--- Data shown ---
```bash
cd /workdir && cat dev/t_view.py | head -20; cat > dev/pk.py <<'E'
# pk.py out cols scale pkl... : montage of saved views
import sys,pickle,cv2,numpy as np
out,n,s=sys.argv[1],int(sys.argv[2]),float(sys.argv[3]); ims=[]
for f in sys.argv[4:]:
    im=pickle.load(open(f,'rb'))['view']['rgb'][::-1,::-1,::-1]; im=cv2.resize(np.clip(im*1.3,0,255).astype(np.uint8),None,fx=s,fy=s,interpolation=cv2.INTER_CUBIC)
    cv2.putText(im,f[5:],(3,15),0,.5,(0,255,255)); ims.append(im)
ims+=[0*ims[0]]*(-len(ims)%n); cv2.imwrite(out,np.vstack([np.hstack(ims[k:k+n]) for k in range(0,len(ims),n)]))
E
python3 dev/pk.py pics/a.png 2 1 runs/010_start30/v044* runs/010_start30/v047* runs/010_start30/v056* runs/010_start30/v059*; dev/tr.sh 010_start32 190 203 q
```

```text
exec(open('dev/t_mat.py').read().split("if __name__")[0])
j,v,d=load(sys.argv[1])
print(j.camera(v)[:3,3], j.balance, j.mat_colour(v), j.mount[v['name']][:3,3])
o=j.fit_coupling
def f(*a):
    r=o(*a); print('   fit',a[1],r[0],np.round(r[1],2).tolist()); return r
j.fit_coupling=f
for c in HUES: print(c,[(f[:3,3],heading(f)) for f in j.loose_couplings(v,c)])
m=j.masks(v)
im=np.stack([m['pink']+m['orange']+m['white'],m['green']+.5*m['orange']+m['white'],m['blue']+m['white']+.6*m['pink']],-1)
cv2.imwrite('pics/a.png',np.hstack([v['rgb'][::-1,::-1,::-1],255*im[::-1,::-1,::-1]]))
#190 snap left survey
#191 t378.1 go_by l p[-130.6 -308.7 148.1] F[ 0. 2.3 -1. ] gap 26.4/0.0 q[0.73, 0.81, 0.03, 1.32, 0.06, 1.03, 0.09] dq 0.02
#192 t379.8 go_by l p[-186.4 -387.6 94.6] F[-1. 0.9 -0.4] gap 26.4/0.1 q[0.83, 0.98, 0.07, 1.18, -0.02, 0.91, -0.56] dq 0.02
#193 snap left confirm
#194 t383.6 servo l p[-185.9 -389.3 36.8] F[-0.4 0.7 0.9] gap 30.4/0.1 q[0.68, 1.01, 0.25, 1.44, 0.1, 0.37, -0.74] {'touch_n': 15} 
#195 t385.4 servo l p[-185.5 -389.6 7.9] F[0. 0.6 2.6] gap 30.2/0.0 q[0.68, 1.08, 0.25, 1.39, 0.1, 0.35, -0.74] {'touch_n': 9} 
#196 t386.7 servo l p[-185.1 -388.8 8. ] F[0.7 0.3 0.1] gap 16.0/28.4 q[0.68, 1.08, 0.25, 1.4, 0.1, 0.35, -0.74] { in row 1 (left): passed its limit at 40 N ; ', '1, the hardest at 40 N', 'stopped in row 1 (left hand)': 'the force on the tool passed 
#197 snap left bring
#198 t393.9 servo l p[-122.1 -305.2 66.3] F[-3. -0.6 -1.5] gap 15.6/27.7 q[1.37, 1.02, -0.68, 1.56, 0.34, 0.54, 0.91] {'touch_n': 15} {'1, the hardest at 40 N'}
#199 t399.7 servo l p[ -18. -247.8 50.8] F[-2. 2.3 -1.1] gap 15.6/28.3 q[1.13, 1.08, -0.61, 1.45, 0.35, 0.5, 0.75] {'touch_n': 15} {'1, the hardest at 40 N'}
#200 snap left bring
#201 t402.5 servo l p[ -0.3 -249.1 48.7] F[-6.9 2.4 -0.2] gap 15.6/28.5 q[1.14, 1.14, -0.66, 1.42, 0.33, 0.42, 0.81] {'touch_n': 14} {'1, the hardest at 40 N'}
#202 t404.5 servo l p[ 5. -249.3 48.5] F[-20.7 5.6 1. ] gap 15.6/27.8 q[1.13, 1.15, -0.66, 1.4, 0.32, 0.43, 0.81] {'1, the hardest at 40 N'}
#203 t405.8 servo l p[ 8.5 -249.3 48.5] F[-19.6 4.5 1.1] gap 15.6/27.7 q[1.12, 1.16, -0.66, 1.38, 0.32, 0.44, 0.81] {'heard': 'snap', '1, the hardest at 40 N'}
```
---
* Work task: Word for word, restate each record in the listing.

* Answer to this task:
```bash
cd /workdir && cat dev/t_view.py | head -20; cat > dev/pk.py <<'E'
# pk.py out cols scale pkl... : montage of saved views
import sys,pickle,cv2,numpy as np
out,n,s=sys.argv[1],int(sys.argv[2]),float(sys.argv[3]); ims=[]
for f in sys.argv[4:]:
    im=pickle.load(open(f,'rb'))['view']['rgb'][::-1,::-1,::-1]; im=cv2.resize(np.clip(im*1.3,0,255).astype(np.uint8),None,fx=s,fy=s,interpolation=cv2.INTER_CUBIC)
    cv2.putText(im,f[5:],(3,15),0,.5,(0,255,255)); ims.append(im)
ims+=[0*ims[0]]*(-len(ims)%n); cv2.imwrite(out,np.vstack([np.hstack(ims[k:k+n]) for k in range(0,len(ims),n)]))
E
python3 dev/pk.py pics/a.png 2 1 runs/010_start30/v044* runs/010_start30/v047* runs/010_start30/v056* runs/010_start30/v059*; dev/tr.sh 010_start32 190 203 q
```

```text
exec(open('dev/t_mat.py').read().split("if __name__")[0])
j,v,d=load(sys.argv[1])
print(j.camera(v)[:3,3], j.balance, j.mat_colour(v), j.mount[v['name']][:3,3])
o=j.fit_coupling
def f(*a):
    r=o(*a); print('   fit',a[1],r[0],np.round(r[1],2).tolist()); return r
j.fit_coupling=f
for c in HUES: print(c,[(f[:3,3],heading(f)) for f in j.loose_couplings(v,c)])
m=j.masks(v)
im=np.stack([m['pink']+m['orange']+m['white'],m['green']+.5*m['orange']+m['white'],m['blue']+m['white']+.6*m['pink']],-1)
cv2.imwrite('pics/a.png',np.hstack([v['rgb'][::-1,::-1,::-1],255*im[::-1,::-1,::-1]]))
#190 snap left survey
#191 t378.1 go_by l p[-130.6 -308.7 148.1] F[ 0. 2.3 -1. ] gap 26.4/0.0 q[0.73, 0.81, 0.03, 1.32, 0.06, 1.03, 0.09] dq 0.02
#192 t379.8 go_by l p[-186.4 -387.6 94.6] F[-1. 0.9 -0.4] gap 26.4/0.1 q[0.83, 0.98, 0.07, 1.18, -0.02, 0.91, -0.56] dq 0.02
#193 snap left confirm
#194 t383.6 servo l p[-185.9 -389.3 36.8] F[-0.4 0.7 0.9] gap 30.4/0.1 q[0.68, 1.01, 0.25, 1.44, 0.1, 0.37, -0.74] {'touch_n': 15} 
#195 t385.4 servo l p[-185.5 -389.6 7.9] F[0. 0.6 2.6] gap 30.2/0.0 q[0.68, 1.08, 0.25, 1.39, 0.1, 0.35, -0.74] {'touch_n': 9} 
#196 t386.7 servo l p[-185.1 -388.8 8. ] F[0.7 0.3 0.1] gap 16.0/28.4 q[0.68, 1.08, 0.25, 1.4, 0.1, 0.35, -0.74] { in row 1 (left): passed its limit at 40 N ; ', '1, the hardest at 40 N', 'stopped in row 1 (left hand)': 'the force on the tool passed 
#197 snap left bring
#198 t393.9 servo l p[-122.1 -305.2 66.3] F[-3. -0.6 -1.5] gap 15.6/27.7 q[1.37, 1.02, -0.68, 1.56, 0.34, 0.54, 0.91] {'touch_n': 15} {'1, the hardest at 40 N'}
#199 t399.7 servo l p[ -18. -247.8 50.8] F[-2. 2.3 -1.1] gap 15.6/28.3 q[1.13, 1.08, -0.61, 1.45, 0.35, 0.5, 0.75] {'touch_n': 15} {'1, the hardest at 40 N'}
#200 snap left bring
#201 t402.5 servo l p[ -0.3 -249.1 48.7] F[-6.9 2.4 -0.2] gap 15.6/28.5 q[1.14, 1.14, -0.66, 1.42, 0.33, 0.42, 0.81] {'touch_n': 14} {'1, the hardest at 40 N'}
#202 t404.5 servo l p[ 5. -249.3 48.5] F[-20.7 5.6 1. ] gap 15.6/27.8 q[1.13, 1.15, -0.66, 1.4, 0.32, 0.43, 0.81] {'1, the hardest at 40 N'}
#203 t405.8 servo l p[ 8.5 -249.3 48.5] F[-19.6 4.5 1.1] gap 15.6/27.7 q[1.12, 1.16, -0.66, 1.38, 0.32, 0.44, 0.81] {'heard': 'snap', '1, the hardest at 40 N'}
```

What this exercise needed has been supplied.